GSA Connects 2024 Meeting in Anaheim, California

Paper No. 24-8
Presentation Time: 10:30 AM

SLAB-LIQUID FOCUSING TO ARC-FRONT STRATOVOLCANOES — EVIDENCE FROM BORON ISOTOPES AND TRACE ELEMENTS (Invited Presentation)


TURNER, Stephen1, SAVOV, Ivan2, MATHER, Tamsin A.3, KATZ, Richard F.3, REES JONES, David W.4, PYLE, David M.3, DE HOOG, Cees-Jan5 and WATT, Sebastian6, (1)Department of Earth and Atmospheric Sciences, University of Houston, Houston, TX 77004, (2)School of Earth and Environment, University of Leeds, Woodhouse Lane, Leeds, LS2 9JT, United Kingdom, (3)Department of Earth Sciences, University of Oxford, South Parks Road, Oxford, OX1 3AN, United Kingdom, (4)University of St Andrews, School of Mathematics and Statistics, St Andrews, KY16 9SS, United Kingdom, (5)School of Geosciences, University of Edinburgh, West Mains Rd, Kings Buildings, Edinburgh, EH9 3JW, United Kingdom, (6)School of Geography, Earth and Environmental Sciences, University of Birmingham, Edgbaston, Birmingham, Birmingham B15 2TT, United Kingdom

Advances in our understanding of subduction fluxes have been enabled by a combined approach of geophysical modeling and geochemical measurements. For example, numerical models predict variable slab temperatures beneath arc volcanoes that appear to be related to individual volcano or arc-averaged lava compositions. This approach is complicated, however, by the possibility that liquids generated within the slab (aqueous fluids, hydrous melts, or supercritical liquids) do not migrate vertically from their point of origin (where the slab dehydrates or melts), which means that the slab materials sampled by an arc volcano could have been extracted from the slab across a large range of pressures and temperatures. It is also possible that slab liquids are unevenly distributed in the mantle along arc fronts.

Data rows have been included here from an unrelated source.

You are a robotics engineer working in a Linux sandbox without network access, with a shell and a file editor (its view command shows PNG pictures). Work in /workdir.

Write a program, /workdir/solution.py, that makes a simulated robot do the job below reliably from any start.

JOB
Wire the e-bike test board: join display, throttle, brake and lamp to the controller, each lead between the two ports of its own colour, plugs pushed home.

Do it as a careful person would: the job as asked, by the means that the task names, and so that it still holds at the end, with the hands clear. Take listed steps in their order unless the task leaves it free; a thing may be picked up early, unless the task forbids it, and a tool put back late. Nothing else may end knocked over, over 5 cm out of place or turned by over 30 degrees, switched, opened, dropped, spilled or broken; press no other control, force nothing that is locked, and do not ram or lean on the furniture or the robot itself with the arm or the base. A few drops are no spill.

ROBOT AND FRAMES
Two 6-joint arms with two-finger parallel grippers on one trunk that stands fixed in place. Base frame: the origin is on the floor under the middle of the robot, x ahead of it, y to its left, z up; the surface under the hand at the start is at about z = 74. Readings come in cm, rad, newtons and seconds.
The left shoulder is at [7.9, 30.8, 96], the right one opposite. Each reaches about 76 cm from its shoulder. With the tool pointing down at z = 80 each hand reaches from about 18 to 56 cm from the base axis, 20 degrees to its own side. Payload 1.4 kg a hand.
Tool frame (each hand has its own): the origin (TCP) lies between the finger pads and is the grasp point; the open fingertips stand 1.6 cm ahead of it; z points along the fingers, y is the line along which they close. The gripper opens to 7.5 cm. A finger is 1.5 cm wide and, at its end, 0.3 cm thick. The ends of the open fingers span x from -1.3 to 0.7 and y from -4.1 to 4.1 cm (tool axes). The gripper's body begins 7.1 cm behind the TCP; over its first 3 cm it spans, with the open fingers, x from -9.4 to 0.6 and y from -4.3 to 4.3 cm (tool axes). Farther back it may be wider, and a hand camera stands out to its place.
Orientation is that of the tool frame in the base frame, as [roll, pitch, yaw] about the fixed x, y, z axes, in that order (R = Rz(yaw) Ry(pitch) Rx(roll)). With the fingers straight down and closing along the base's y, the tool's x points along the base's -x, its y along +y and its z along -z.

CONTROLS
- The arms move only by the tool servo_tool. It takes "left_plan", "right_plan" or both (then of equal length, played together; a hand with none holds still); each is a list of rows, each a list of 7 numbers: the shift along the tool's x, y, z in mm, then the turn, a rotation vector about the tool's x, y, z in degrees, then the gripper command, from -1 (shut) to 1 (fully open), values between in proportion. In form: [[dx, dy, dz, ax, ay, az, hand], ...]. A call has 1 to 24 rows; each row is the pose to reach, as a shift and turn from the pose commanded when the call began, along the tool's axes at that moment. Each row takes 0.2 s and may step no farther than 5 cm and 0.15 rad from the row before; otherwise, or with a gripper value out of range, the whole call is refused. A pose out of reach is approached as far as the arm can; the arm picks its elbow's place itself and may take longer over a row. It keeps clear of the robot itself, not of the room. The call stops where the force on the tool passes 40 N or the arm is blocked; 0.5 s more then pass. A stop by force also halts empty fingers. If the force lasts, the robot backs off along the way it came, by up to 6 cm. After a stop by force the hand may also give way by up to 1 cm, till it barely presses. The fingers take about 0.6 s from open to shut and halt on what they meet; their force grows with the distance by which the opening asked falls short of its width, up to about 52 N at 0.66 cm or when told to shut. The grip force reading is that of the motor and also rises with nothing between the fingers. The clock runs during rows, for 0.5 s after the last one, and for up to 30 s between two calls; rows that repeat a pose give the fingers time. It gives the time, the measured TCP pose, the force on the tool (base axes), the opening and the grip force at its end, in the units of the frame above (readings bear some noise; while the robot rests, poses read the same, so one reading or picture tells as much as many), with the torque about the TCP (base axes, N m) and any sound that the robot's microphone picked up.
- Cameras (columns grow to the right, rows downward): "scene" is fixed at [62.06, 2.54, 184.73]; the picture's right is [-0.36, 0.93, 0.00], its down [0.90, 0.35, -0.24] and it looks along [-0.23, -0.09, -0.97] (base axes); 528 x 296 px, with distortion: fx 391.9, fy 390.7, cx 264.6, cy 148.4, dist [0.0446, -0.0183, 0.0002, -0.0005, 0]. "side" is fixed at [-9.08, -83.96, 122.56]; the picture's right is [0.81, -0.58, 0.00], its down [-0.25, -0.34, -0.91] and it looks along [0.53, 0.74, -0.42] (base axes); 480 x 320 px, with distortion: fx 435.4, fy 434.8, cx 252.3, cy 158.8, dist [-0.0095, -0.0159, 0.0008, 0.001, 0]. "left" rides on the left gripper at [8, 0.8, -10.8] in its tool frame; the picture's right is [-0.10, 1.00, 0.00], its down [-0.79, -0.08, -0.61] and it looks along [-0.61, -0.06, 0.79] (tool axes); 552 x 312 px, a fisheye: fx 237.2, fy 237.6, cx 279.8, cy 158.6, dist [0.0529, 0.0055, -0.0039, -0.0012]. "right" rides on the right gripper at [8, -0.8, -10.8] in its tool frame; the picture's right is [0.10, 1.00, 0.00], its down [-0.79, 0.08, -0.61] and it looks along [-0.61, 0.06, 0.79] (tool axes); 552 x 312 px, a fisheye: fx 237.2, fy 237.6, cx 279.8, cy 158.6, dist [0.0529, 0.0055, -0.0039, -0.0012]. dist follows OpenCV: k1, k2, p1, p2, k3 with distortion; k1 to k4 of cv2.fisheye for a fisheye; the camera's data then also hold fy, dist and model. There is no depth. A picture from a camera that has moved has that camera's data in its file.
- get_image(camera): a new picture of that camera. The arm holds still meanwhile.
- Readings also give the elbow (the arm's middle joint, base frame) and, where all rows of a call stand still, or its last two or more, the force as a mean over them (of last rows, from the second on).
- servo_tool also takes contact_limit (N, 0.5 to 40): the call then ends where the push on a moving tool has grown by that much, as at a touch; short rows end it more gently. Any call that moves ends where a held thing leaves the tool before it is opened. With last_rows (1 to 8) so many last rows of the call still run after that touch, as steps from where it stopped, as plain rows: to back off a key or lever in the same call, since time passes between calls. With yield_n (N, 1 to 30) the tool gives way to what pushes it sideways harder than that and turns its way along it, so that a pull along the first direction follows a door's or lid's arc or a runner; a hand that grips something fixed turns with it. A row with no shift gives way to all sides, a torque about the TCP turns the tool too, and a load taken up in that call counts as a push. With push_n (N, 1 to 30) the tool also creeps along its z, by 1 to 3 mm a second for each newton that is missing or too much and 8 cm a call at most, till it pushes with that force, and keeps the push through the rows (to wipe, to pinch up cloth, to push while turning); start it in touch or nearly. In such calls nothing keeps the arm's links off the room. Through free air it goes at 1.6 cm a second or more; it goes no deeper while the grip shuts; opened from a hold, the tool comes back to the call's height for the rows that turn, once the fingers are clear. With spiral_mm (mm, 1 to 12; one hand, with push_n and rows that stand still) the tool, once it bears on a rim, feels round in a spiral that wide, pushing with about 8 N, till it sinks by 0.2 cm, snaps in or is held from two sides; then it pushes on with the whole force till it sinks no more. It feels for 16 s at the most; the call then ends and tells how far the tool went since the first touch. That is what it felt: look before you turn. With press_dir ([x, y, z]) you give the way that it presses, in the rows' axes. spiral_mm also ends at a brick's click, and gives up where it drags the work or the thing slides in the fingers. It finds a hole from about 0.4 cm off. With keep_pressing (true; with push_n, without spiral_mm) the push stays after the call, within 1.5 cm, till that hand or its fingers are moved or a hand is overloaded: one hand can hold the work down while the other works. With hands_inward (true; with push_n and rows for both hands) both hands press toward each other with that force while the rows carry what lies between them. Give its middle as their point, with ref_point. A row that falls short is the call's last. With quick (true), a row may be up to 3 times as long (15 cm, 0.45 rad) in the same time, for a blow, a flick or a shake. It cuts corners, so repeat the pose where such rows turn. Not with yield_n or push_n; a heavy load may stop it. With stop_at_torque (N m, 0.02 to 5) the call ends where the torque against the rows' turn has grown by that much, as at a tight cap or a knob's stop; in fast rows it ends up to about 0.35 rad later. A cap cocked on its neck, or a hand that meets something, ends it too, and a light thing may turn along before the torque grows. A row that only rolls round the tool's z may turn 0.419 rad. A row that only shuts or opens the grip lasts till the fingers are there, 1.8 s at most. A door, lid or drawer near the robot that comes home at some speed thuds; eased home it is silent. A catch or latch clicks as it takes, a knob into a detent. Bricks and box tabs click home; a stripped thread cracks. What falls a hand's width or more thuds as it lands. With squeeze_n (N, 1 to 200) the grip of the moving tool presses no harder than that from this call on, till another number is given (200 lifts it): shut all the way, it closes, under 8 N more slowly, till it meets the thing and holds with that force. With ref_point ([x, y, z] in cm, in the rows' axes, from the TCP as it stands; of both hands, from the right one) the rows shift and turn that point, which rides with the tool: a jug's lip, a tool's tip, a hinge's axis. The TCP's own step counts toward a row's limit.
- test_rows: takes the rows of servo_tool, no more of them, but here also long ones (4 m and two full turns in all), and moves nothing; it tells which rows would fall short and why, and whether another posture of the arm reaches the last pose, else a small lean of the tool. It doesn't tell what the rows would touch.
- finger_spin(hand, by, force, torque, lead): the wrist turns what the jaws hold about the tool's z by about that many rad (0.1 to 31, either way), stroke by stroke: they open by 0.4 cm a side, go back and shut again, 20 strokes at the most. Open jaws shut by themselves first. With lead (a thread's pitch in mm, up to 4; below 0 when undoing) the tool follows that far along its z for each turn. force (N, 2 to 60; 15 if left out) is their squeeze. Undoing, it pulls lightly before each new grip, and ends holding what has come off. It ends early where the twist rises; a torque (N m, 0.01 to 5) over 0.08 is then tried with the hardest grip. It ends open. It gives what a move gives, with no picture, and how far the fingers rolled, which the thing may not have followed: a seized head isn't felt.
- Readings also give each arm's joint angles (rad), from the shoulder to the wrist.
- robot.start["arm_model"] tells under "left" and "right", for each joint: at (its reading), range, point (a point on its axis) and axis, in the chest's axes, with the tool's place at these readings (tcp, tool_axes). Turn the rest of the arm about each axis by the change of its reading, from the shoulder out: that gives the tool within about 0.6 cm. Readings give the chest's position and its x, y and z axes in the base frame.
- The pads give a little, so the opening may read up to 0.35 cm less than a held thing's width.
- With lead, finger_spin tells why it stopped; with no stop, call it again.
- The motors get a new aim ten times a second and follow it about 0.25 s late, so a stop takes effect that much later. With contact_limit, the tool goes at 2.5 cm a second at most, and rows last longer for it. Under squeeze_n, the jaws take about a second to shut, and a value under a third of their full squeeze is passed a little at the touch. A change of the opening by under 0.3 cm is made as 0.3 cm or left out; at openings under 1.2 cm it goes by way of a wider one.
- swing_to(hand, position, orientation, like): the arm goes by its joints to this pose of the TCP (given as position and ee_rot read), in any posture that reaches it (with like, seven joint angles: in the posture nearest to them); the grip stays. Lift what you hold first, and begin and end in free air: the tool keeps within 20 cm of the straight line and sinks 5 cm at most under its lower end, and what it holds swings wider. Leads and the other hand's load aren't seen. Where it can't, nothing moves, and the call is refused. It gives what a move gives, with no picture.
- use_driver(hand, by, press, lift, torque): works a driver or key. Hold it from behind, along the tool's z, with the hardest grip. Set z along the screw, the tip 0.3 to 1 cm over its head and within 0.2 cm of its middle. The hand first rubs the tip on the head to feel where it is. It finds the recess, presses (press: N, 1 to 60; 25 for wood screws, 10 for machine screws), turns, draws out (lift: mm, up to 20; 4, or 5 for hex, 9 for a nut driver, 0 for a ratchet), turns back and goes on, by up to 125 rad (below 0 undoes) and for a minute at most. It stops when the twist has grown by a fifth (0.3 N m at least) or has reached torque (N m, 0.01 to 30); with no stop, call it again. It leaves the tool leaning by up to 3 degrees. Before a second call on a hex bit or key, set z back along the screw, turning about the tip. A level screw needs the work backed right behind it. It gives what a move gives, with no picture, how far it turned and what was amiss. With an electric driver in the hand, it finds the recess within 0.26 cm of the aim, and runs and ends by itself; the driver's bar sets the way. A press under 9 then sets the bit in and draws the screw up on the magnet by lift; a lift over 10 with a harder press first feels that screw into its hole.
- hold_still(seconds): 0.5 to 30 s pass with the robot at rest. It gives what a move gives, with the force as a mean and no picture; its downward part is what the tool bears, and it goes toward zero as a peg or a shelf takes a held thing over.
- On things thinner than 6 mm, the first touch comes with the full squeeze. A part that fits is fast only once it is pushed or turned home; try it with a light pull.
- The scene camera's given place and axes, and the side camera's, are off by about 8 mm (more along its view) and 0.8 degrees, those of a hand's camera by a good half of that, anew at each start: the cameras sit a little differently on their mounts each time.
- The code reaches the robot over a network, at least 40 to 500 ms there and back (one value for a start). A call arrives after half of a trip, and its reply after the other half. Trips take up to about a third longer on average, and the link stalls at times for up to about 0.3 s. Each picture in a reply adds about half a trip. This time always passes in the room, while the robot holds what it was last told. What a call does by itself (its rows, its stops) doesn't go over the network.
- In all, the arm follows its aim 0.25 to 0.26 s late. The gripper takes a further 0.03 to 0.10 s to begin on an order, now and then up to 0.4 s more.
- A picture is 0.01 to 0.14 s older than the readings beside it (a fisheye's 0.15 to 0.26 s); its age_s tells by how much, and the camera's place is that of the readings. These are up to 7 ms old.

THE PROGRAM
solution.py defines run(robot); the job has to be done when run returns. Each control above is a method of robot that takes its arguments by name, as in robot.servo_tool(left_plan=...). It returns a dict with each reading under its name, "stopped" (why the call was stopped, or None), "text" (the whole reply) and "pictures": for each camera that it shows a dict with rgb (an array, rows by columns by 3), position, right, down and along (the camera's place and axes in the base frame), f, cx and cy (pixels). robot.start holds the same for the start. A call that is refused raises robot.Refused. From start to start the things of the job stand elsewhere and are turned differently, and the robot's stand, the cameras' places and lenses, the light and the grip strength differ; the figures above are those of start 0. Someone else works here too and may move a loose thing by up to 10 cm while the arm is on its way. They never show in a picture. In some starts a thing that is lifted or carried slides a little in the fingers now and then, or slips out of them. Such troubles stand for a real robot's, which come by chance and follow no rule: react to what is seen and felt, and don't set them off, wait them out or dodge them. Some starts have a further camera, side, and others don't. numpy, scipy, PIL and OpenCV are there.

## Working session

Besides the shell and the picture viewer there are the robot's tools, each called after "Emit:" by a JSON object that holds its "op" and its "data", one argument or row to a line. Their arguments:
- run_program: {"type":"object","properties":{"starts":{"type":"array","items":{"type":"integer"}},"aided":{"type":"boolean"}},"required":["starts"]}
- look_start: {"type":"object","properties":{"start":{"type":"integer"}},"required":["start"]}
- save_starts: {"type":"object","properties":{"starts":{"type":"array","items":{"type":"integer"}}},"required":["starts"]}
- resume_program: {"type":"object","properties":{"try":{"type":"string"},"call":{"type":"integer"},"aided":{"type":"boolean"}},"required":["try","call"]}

Boron (B) data can help constrain slab transport pathways because subducting materials have high B abundances with unique isotope compositions that partition strongly into liquid phases. Here, we present B isotope and trace element measurements of olivine-hosted melt inclusions sampled from a region spanning ~900km along and ~200km across Chile and Argentina. We found remarkable regional correlations that: (1) appear to require mixing between the mantle and a homogeneous slab component, which is contrary to the expectation that the B isotope composition of the slab should progressive change; (2) slab overprinting of the mantle source is generally reduced away from long-lived arc-front stratovolcanoes, even along the arc front. These observations indicate that slab liquids generated across a large depth range are subsequently homogenized and focused both parallel and perpendicular to the trench, creating an associated variation in magma flux that accounts for intermittent stratovolcano spacing within a narrow arc front. Similar geochemical behavior is apparent using data from other arcs. We present a conceptual model to account for along-arc focusing as the consequence of a multi-stage process that begins with solid-state upwelling of buoyant material that is periodic with along-arc distance on the slab surface. Liquids emerging from the slab are then deflected by the solid upwellings and their sloped porosity gradients. Melt extraction from the slab surface leaves behind a dense residual assemblage that prevents the formation of long-lived diapirs.